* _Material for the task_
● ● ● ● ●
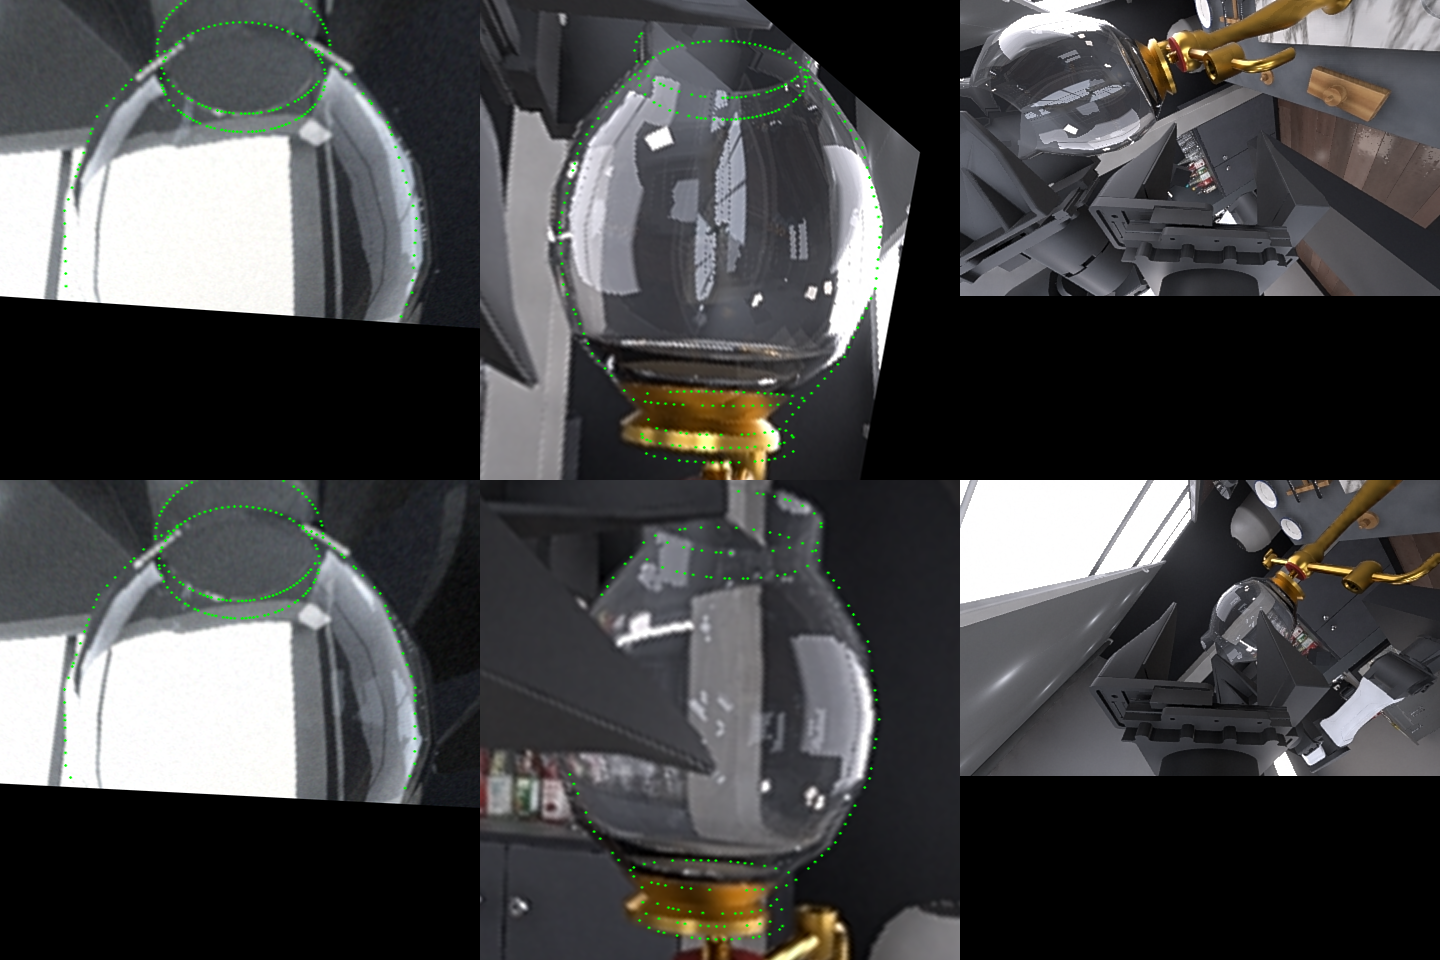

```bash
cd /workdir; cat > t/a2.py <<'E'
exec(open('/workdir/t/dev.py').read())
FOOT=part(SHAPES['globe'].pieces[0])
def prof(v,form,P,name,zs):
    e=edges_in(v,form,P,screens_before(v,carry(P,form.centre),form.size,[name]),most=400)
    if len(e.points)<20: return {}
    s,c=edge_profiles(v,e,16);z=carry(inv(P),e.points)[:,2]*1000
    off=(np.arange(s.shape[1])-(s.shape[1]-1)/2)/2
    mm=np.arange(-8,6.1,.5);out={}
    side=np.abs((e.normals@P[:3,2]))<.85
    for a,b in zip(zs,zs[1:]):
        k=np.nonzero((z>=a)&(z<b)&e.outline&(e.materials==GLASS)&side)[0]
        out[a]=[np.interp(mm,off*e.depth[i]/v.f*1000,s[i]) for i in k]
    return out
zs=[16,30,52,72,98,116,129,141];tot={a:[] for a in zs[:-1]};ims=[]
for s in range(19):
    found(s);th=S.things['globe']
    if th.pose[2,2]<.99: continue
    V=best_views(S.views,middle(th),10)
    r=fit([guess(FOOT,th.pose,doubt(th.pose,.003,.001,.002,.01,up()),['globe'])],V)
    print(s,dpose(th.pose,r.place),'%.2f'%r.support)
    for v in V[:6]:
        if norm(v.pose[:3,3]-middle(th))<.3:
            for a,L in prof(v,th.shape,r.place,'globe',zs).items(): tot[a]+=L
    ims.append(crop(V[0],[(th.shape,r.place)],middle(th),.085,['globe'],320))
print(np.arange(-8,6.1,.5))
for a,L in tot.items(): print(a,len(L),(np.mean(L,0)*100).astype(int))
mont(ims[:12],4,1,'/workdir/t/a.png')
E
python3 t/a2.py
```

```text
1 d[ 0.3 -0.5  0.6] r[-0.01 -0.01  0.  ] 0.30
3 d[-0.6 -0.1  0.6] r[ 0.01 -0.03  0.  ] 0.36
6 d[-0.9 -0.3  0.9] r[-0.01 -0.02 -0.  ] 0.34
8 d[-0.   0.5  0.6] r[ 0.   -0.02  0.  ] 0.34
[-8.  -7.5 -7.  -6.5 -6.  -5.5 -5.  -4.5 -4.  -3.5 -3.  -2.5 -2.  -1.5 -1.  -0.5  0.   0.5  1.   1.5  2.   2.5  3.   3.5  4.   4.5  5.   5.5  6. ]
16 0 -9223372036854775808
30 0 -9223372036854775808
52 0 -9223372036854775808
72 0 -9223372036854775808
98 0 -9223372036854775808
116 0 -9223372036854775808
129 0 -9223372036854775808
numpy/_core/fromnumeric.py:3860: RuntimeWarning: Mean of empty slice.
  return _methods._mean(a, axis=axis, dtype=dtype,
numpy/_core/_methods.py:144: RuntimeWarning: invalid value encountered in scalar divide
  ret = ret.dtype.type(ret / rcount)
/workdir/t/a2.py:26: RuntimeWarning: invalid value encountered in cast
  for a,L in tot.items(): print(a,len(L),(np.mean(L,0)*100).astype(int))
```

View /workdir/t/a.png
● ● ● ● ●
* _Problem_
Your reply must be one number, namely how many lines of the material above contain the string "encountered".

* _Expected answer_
2